On Wed, Dec 17, 2008 at 12:34 PM, Aaron Boodman <a...@chromium.org> wrote:
> Thanks everyone for your feedback and examples.
> From this thread and talking to people in person, I came to the > conclusions that:
> a) profile-level and machine-level extension installations are both > important use cases > b) there are relatively easy ways to work around the technical problem > I was having implementing profile-level extension installations
> I have a implementation working and I'll be sending it out for comment > soon.
Hmm. This isn't the conclusion I came to. First off, I think there was a bit of confusion in terminology. People were throwing around per-user vs. per-machine, and that's not what Aaron was talking about here. The main issue right now is that Chrome still has a notion of multiple profiles. Even though most users don't use multiple user profile directories, many use incognito, which is a separate user profile. Since chrome is currently installed per-user, this makes things a bit murky when you say per-installation. In reality, I think all we're currently talking about is per-user vs. per-profile. When we have machine-wide installs again, we can talk about per-machine extensions.
The second thing I saw people blurring was installation vs. configuration. Just because you install the extension doesn't mean it has to be enabled across all profiles or that it should have the same configuration data.

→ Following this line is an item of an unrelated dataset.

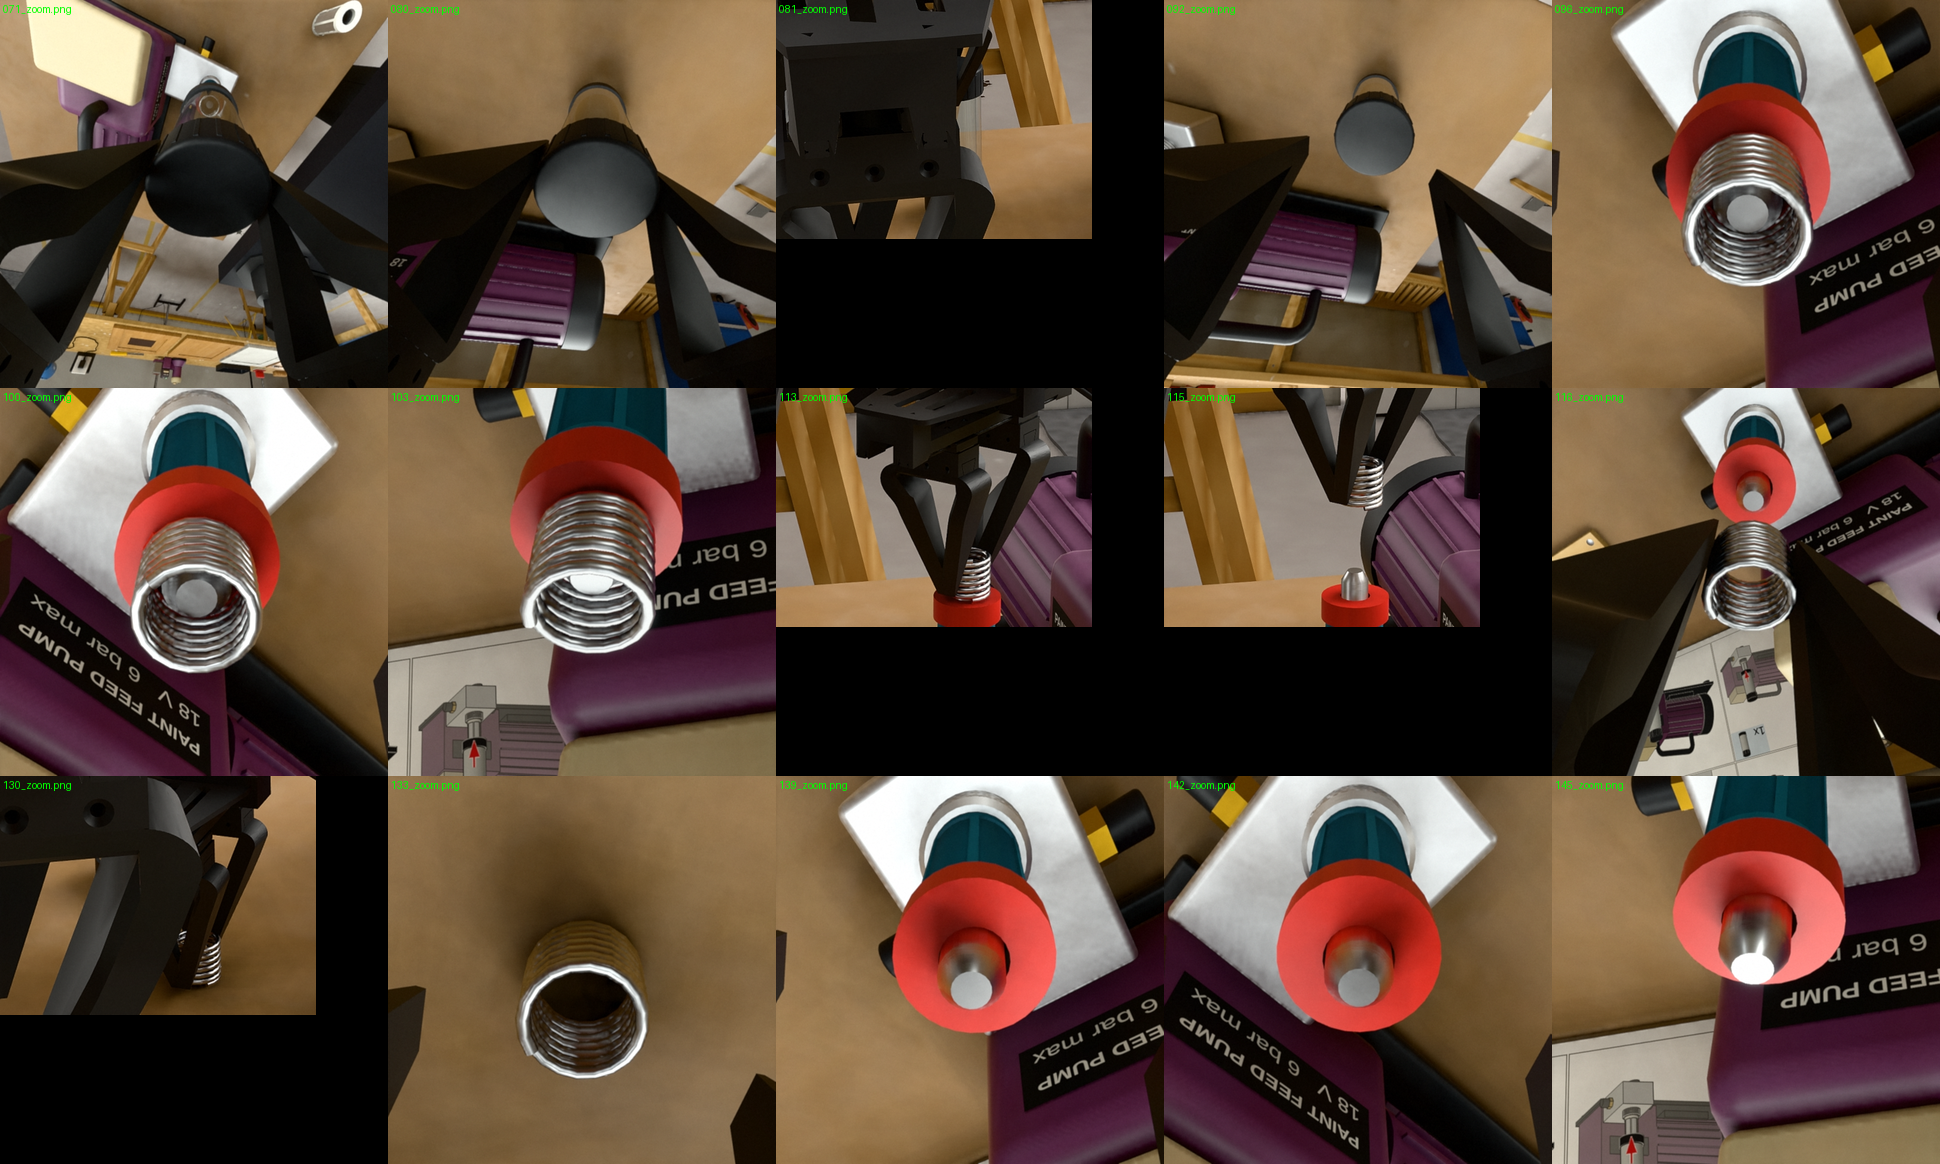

In fact, I would argue that by default, they wouldn't be enabled across profiles and wouldn't share configuration data.
Some of this discussion is also messed up because multiple profiles isn't really a first class citizen in our UI, so it's unclear how much time we should spend worrying about the use case.
Here's my take about how things should work - installation of extensions should be per-user (with the possibility of per-machine when we have it) - configuration (including whether or not it's enabled) should be per-profile - incognito should be a special case - users can manually disable extensions for incognito, but we also pass a special flag into extensions when running in incognito mode so that if they do run, they can behave appropriately (ideally this is how we'd like to see plugins work as well)
> On Tue, Dec 16, 2008 at 5:50 PM, Mike Belshe <mbel...@google.com> wrote:
>> My thought is that extensions should not apply in the incognito mode.
> I don't know. From my perspective as a user, "incognito" is more like a
> flag I temporarily set on my current window/profile, rather than a different
> profile. (Which is also fairly true implementation-wise.) In that sense I
> wouldn't expect extensions to be disabled unless they wrote state to disk or
> something.
Doing per-user extension installation w/ per-profile disabledness override and configuration is an interesting idea. Seems simpler in some ways, and perhaps better than purely per-profile.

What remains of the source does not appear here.